Real camera footage is subject to noise, motion blur (MB) and depth of field (DoF). In some applications these might be considered distortions to be removed, but in others it is important to model them because it would be ineffective, or interfere with an aesthetic choice, to simply remove them. In augmented reality applications where virtual content is composed into a live video feed, we can model noise, MB and DoF to make the virtual content visually consistent with the video. Existing methods for this typically suffer two main limitations. First, they require a camera calibration step to relate a known calibration target to the specific cameras response. Second, existing work require methods that can be (differentiably) tuned to the calibration, such as slow and specialized neural networks. We propose a method which estimates parameters for noise, MB and DoF instantly, which allows using off-the-shelf real-time simulation methods from e.g., a game engine in compositing augmented content. Our main idea is to unlock both features by showing how to use modern computer vision methods that can remove noise, MB and DoF from the video stream, essentially providing self-calibration.
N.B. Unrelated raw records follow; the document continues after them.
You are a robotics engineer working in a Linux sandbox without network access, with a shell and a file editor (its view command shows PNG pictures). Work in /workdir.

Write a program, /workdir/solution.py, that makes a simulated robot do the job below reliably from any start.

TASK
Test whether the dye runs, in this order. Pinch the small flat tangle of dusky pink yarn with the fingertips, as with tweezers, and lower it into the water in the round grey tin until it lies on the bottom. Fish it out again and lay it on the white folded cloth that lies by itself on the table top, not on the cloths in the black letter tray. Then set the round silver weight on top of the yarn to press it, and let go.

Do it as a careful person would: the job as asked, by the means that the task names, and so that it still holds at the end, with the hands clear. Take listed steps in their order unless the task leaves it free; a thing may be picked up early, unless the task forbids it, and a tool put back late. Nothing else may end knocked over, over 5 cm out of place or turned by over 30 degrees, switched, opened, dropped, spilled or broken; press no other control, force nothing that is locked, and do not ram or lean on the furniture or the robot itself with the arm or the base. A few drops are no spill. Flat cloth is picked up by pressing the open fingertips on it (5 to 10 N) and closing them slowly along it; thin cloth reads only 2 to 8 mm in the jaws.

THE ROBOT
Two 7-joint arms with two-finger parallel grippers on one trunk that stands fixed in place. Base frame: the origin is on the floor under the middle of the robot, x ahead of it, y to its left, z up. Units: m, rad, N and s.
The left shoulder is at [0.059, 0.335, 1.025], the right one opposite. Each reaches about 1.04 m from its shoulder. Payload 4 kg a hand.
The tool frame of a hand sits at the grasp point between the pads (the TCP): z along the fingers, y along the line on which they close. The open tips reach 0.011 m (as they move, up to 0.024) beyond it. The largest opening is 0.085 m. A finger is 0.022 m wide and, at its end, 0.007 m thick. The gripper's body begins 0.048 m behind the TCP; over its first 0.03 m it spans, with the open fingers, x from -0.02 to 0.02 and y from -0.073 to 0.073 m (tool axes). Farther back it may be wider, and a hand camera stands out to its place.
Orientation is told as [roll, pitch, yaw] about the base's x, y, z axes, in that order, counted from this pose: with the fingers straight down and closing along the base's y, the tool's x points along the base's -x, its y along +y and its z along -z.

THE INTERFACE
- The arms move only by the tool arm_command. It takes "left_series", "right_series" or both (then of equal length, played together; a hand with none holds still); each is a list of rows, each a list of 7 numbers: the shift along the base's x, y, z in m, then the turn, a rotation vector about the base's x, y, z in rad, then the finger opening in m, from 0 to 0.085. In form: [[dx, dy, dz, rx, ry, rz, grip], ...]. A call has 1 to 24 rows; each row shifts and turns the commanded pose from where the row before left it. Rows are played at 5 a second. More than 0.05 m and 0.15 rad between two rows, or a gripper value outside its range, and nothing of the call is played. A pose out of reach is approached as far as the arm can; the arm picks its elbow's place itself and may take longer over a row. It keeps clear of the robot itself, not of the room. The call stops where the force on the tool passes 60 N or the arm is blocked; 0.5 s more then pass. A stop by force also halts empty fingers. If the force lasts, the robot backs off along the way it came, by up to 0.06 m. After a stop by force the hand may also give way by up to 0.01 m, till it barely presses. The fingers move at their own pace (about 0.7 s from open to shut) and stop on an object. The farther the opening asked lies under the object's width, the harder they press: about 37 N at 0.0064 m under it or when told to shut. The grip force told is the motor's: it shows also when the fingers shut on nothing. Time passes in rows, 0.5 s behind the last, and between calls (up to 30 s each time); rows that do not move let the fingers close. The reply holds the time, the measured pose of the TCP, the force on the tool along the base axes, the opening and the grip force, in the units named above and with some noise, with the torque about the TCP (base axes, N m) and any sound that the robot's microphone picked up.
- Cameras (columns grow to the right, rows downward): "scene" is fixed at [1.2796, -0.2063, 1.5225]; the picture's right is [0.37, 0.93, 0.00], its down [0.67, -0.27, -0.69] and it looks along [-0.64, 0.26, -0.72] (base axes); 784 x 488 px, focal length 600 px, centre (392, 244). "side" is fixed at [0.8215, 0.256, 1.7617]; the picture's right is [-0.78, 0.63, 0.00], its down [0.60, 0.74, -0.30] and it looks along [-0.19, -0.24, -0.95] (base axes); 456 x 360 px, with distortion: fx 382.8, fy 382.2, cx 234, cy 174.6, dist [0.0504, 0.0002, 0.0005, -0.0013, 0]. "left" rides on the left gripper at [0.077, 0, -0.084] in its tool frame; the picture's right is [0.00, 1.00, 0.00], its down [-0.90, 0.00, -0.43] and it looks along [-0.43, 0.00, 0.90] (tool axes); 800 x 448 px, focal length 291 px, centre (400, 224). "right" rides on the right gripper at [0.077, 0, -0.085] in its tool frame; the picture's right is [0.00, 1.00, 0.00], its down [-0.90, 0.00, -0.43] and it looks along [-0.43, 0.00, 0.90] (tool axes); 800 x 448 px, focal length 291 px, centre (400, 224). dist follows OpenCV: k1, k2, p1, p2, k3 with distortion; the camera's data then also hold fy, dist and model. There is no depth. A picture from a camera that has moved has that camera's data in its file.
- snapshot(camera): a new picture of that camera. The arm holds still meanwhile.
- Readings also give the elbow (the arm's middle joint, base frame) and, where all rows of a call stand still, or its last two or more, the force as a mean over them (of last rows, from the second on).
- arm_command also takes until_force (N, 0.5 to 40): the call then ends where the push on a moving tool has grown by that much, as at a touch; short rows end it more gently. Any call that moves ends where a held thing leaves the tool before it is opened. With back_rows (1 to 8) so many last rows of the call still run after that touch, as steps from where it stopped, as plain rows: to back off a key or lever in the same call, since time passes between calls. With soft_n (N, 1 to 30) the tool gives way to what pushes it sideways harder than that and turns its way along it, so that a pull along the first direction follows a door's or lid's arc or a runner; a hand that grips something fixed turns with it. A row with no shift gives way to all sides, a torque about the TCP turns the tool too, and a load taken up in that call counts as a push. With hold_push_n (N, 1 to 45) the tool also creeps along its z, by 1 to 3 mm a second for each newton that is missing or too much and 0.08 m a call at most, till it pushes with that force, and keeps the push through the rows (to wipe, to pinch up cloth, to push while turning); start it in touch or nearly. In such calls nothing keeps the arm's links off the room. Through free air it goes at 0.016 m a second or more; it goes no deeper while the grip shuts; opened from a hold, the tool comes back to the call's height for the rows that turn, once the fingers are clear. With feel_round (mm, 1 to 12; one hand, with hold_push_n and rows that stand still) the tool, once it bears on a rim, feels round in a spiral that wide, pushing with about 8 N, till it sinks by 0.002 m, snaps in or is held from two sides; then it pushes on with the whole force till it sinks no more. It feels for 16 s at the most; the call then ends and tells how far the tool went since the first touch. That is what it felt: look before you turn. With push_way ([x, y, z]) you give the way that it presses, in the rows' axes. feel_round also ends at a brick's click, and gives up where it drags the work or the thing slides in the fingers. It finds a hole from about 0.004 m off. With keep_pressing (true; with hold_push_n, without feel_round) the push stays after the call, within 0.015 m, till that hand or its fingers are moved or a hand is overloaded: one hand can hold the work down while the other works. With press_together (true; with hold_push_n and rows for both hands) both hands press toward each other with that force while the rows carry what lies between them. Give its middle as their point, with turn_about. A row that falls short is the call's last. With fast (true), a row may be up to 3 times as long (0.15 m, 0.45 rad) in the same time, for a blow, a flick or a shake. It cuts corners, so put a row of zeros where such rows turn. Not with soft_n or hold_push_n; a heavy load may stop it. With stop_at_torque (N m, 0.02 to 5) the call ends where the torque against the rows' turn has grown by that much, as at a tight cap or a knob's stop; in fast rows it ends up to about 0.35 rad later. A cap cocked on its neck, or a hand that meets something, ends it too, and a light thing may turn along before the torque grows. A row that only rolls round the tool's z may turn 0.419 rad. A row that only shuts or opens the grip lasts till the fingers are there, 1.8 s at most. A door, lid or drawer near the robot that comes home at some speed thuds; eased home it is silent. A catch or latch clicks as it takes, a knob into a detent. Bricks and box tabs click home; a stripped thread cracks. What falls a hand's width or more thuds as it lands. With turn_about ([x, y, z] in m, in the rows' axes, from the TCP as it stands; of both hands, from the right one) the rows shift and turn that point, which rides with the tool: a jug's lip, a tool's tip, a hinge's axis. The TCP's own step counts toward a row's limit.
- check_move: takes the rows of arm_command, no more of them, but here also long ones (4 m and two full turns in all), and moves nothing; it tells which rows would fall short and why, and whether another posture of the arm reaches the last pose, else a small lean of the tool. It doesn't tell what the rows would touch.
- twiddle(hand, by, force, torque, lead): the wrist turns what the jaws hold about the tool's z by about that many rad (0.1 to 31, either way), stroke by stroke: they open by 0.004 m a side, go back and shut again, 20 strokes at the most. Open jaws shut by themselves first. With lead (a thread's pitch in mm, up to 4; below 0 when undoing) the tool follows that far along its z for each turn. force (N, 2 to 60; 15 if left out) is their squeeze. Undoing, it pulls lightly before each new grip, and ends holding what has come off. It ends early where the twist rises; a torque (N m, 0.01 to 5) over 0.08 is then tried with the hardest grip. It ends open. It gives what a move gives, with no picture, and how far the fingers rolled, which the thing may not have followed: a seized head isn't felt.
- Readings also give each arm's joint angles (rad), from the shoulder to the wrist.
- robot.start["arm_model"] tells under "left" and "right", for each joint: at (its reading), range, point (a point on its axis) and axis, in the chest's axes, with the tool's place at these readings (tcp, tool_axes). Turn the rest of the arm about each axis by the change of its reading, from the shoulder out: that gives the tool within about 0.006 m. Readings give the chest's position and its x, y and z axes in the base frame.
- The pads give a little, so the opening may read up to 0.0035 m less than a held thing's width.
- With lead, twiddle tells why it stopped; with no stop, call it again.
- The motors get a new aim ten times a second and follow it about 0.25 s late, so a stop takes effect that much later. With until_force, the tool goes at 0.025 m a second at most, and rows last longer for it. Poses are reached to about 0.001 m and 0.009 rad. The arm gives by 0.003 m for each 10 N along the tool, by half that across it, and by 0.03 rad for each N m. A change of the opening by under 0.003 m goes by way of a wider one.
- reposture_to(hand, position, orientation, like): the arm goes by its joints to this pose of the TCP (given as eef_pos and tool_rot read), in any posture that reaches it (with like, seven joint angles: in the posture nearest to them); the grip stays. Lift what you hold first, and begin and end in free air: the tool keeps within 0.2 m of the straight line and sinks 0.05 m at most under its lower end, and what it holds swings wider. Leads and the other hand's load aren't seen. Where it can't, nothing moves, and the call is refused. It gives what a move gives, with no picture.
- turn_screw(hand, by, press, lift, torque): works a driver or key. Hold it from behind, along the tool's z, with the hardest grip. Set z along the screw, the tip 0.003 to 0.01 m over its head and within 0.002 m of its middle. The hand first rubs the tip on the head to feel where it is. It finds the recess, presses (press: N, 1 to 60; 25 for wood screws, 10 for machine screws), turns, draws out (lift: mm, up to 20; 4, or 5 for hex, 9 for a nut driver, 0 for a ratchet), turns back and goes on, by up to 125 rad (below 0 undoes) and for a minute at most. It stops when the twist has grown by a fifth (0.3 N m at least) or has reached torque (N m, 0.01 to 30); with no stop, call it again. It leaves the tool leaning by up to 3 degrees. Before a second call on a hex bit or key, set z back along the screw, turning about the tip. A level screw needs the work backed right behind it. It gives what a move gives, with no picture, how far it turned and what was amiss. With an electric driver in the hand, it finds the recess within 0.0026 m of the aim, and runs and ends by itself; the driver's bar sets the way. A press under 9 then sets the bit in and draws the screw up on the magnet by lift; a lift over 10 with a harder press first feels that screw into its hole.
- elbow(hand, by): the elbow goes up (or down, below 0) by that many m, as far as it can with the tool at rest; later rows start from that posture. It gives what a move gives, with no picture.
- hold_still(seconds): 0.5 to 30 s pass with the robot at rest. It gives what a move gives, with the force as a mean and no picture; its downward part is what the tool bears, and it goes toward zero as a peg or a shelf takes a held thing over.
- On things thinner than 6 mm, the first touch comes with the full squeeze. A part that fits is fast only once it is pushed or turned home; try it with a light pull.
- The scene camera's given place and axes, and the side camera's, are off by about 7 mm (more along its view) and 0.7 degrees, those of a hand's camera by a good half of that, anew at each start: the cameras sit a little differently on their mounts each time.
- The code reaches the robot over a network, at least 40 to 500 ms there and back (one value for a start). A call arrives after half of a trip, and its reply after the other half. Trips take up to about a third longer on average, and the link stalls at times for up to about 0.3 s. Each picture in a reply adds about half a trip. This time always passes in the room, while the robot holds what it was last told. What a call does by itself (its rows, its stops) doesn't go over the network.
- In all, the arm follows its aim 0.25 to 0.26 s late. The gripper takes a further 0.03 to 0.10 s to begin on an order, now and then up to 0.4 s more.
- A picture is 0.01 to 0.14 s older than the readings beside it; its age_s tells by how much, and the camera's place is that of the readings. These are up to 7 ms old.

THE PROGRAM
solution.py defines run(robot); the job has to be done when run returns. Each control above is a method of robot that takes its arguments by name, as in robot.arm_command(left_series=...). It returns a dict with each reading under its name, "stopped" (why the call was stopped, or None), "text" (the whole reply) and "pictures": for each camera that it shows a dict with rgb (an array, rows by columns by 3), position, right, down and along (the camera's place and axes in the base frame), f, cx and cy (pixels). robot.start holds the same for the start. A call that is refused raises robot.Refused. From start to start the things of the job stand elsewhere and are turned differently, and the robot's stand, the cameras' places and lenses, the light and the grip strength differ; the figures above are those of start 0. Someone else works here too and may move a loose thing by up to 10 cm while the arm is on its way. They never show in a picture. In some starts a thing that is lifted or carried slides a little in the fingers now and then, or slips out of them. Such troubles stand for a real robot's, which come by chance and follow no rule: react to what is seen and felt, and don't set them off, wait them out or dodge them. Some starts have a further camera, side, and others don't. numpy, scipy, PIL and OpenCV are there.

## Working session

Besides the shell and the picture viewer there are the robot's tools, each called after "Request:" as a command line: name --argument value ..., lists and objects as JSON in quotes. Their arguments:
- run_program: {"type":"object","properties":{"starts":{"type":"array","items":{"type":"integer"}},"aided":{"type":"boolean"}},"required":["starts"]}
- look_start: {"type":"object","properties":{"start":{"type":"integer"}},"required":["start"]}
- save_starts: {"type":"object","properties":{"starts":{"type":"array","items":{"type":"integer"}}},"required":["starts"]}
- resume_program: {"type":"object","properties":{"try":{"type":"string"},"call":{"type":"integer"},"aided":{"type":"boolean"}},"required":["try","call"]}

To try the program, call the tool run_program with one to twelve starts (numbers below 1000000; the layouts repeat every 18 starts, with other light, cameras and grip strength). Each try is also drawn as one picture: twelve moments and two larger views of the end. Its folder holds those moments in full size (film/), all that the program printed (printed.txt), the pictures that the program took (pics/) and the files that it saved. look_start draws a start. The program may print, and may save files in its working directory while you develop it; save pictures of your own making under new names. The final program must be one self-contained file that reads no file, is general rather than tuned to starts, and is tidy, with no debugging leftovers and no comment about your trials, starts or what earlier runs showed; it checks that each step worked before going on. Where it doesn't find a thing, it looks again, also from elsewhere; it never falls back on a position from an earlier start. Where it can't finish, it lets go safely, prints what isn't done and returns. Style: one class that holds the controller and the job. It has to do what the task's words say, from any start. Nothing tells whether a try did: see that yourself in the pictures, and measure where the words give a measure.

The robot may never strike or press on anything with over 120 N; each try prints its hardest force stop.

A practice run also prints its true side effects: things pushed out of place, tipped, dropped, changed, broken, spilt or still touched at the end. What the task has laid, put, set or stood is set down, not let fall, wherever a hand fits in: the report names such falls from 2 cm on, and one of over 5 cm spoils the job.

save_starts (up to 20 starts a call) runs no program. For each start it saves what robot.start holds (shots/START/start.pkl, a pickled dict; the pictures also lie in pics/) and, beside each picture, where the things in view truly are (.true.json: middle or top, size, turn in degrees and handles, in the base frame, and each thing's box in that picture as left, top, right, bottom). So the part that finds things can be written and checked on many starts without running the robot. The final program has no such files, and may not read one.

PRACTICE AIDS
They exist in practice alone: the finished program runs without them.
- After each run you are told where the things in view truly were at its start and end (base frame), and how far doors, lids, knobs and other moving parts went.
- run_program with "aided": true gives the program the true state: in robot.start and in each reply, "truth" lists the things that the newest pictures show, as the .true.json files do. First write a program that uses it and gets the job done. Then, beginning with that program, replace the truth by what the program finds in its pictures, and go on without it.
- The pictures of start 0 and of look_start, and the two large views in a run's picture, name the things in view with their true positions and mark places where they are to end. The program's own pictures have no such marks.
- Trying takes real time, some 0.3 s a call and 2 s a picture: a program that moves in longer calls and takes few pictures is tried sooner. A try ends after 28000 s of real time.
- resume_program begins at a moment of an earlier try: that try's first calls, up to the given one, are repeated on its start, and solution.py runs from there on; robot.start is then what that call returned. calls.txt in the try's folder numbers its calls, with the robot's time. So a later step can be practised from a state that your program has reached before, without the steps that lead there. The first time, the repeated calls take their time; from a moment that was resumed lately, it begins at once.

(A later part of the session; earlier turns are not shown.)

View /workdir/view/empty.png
This allows to auto-tune any black-box real-time noise+MB+DoF method to deliver fast and high-fidelity augmentation consistency.

Figures (16)

• Figure 1: Overview of our approach, comprising of a training part (top half) and a test or deployment phase (bottom half). Training starts with the input image $I$I at the top left that is fed into off-the-shelf depth and flow extractors, as well as off-the-shelf methods to remove noise, MB and DoF. These off-the-shelf processes are denoted as (black arrows). Next, the image difference between a re-synthesis of noise, MB and DoF is computed and compared to the input image (orange arrows). This error is minimized by back-propagating to the noise, MB and DoF parameters (blue arrows). This forms a model that knows the noise profile, how to blur for which depth or which motion (top right). At test time, we know flow and depth of a virtual RGB image, and hence can synthesize noise, MB and DoF (pink arrows) using off-the-shelf and fast methods, before composing a final image with consistency superior to no noise, MB and DoF.
• Figure 2: Testing correctness of our approach by estimating camera parameters for different conditions. The first three columns are three different input images. In each column, this input is subject to increasingly strong distortion. The distortion is MB with falling balls in the first row (varying exposure), noise in the second row (varying exposure), and DoF in the third row (varying focus distance). Now, the last three columns are results of our algorithm, adding the right distortion, at the right extent to the same virtual content augmenting the input. We see that the virtual object looks different for different levels of distortion. We also see that the level of distortion is consistent with the input when composed. Please see the supplemental PDF for a discussion on the parameters recovered and the supplemental video to see the distortions in motion.
• Figure 3: Applying our method to augment very similar scenes with the same virtual objects captured with entirely different cameras. We show original input images (top) for each augmented image (bottom). We see that, while distortions differ, our methods consistently transfers them all with plausible settings to the virtual object. Note that the scene framing differs, as the aspect and optics of these cameras differ. Also note that the difference in color reproduction (radiometric calibration) are -- besides the chromatic variance of the noise-- not the aim of this work.
• Figure 4: Results of our Identification and our Consistency study on the top and bottom, respectively.
• Figure 5: Recovered parameters using Optimization and FullPipeline on the top and bottom, respectively for MB (left) and DoF (right). For MB ground truth parameters are shown in blue and recovered parameters are shown in orange. For DoF ground truth models $G(Z)$ are shown with solid lines and recovered models $\hat{G}(Z)$ are shown with dotted lines. The colors denote different models of DoF. We observe good correlation between ground truth and recovered parameters in both experiments.